Su música recorría la sala del aeropuerto entre la indiferencia de la gente. Un juego de miradas y sonrisas. Estos son los misterios de las buenas relaciones, capaces de generar reciprocidad. Pequeños gestos que te hacen compartir algo con el otro y sentirte parte de la misma humanidad.

Regresaba al Paraguay luego de muchos años pasados en Europa. Me emocioné cuando vislumbré la tierra roja y el verde, tan caractéristicos, mientras el avión descendía para el aterrizaje. El aeropuerto internacional, Silvio Pettirossi, no había cambiado mucho. La primera impresión, al salir del avión, el calor sofocante que me traía recuerdos tan queridos. En vez de asfixiarme me pareció como un caluroso abrazo de tantas personas queridas que encontraría.

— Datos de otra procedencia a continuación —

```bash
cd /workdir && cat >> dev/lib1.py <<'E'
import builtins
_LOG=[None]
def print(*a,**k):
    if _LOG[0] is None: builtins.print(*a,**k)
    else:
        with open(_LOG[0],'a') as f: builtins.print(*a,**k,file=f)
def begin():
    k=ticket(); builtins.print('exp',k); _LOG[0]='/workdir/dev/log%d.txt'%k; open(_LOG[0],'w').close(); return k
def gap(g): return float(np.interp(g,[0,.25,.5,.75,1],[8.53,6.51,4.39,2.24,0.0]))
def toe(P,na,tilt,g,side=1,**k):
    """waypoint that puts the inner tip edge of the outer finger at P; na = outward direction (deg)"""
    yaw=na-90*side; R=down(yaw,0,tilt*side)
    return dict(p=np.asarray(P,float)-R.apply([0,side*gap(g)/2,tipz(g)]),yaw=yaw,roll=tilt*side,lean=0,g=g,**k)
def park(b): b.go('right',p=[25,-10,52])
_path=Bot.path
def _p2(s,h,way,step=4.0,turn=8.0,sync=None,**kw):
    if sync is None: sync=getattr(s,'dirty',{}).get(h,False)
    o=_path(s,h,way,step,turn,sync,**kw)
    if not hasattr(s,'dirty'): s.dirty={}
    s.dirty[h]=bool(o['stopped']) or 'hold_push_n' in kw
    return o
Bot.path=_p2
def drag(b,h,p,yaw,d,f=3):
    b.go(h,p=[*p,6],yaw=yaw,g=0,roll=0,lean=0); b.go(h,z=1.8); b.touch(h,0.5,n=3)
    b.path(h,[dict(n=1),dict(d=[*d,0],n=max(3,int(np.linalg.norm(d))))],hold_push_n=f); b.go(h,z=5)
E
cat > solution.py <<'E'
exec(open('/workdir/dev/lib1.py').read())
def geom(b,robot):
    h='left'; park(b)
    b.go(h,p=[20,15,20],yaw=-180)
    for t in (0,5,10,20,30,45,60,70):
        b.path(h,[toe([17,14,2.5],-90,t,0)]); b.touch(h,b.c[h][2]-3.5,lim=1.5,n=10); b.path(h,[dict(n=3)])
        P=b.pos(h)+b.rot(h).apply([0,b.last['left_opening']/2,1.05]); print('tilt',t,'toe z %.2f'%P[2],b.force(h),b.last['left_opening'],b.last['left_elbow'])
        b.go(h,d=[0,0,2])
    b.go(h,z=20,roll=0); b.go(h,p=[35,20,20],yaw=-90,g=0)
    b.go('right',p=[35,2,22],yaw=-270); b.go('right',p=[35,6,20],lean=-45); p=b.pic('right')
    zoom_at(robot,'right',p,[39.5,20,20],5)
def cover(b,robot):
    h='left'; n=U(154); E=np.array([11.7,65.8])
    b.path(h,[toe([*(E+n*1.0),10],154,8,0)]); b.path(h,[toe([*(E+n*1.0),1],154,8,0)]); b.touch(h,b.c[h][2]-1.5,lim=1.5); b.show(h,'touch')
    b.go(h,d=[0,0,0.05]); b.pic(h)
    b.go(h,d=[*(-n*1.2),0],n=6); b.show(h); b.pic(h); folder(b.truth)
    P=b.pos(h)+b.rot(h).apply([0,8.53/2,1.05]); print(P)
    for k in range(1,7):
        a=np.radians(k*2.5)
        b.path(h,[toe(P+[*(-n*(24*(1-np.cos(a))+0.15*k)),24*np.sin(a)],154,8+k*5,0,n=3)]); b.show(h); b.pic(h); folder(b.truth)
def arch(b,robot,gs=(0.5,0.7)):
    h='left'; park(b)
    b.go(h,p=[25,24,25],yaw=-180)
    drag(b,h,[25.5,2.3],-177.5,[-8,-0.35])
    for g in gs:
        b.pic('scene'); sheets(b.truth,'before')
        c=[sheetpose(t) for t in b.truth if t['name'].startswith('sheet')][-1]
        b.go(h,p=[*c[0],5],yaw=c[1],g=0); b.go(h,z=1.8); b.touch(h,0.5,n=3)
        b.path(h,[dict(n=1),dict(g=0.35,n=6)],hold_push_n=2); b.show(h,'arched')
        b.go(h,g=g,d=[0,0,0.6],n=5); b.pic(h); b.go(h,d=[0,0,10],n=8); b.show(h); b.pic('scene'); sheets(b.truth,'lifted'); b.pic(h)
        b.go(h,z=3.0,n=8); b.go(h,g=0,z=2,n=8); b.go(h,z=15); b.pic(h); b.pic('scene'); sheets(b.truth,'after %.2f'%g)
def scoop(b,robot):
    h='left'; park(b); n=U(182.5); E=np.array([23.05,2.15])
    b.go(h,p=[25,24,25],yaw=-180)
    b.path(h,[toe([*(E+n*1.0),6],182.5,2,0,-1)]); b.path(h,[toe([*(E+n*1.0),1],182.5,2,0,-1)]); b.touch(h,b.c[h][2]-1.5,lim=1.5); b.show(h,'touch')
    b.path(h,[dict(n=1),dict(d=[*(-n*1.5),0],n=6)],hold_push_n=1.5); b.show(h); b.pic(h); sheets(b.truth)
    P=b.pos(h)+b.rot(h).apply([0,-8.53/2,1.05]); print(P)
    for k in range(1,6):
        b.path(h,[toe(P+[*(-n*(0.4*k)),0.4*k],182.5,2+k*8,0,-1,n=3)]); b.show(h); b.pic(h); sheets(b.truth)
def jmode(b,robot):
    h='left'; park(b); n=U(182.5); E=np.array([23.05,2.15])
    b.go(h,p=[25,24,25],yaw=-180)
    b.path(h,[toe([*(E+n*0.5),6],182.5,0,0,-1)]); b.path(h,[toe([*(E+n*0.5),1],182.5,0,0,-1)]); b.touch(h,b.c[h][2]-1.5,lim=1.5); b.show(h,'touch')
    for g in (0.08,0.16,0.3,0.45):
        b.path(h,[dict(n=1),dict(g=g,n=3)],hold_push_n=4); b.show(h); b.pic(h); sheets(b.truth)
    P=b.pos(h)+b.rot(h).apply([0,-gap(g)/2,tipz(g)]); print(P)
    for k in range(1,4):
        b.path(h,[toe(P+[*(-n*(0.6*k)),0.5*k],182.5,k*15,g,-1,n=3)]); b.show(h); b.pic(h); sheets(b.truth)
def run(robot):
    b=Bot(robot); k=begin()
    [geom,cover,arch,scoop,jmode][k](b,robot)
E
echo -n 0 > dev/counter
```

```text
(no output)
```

Mientras esperaba que saliera mi valija en la gran sala que sirve de embarque, desembarque, zona para recoger las maletas, negocios duty free y un bar en el centro, llegaron a mis oídos las maravillosas notas de un arpa paraguaya. Busqué con la mirada el origen de la música; y allí estaba, sentado delante del bar, como abrazado a su enorme instrumento musical, un hombre con un rostro sereno y de fuertes rasgos indígenas: el arpista paraguayo. Su música se esparcía por la sala, llenándola de armonía y de alegres notas de una polca paraguaya. Me llamaron la atención su discreción y la indiferencia de la gente, como si estuviera acostumbrada a la música del arpista; como si fuera parte de la escenografía de la sala, igual que el bar, los negocios o la zona para recoger las maletas. El hombre parecía resignado a tocar notas tan maravillosas, sin que nadie –en apariencia– lo tomara en cuenta. Instintivamente revisé en mis bolsillos y recordé que había apartado 5 dólares para dar la propina al maletero (en general niños) que se ofrecería a cargar con mis maletas hasta el vehículo que vendría a buscarme. Me acerqué discretamente al arpista, lo miré agradecido, y dejé los 5 dólares en la gorra que tenía delante, temiendo herir su sensibilidad, porque su música valía mucho más que eso. Fue un gesto simple, en el cual puse toda la intención de agradecer y reconocer su talento, también en nombre de quien no lo percibía.

Pasaron tres semanas inolvidables, llenas de reencuentros con gente tan querida, y me volví a encontrar en la misma sala del aeropuerto, esta vez para tomar el avión que me reportaría de regreso a Montevideo, donde residía. Estaba aún saludando a mis amigos que, desde afuera, seguían levantando las manos, cuando a mis oídos esta vez me sorprendieron las notas de … ¡La cumparsita! El tango más famoso que ganó su popularidad gracias a la inolvidable voz de Carlos Gardel. ¿Qué había sucedido? Estábamos en Paraguay, donde se toca y escucha música paraguaya. ¿De dónde salía ese tango? Lo busqué con la mirada, con un pálpito. Y allí lo volví a encontrar, sentado con su inseparable arpa, que me miraba con una sonrisa cómplice, como diciendo: “¿Te gustó la sorpresa que te di?”. Yo le respondí “que me encantó”, con otra sonrisa cómplice, aunque también lo miraba como preguntándole cómo había hecho para reconocerme entre tanta gente que por allí va y viene y, sobre todo, cómo había adivinado que soy argentino.

Son los misterios de las buenas relaciones, capaces de generar reciprocidad. Son pequeños gestos que te hacen compartir con el otro y sentirte parte de una misma humanidad. Desde entonces, cada vez que me ve aparecer en la sala de embarque, desembarque, zona de maletas y de duty free … interrumpe su polca y parte con un tango siempre diferente, dedicado a su amigo argentino.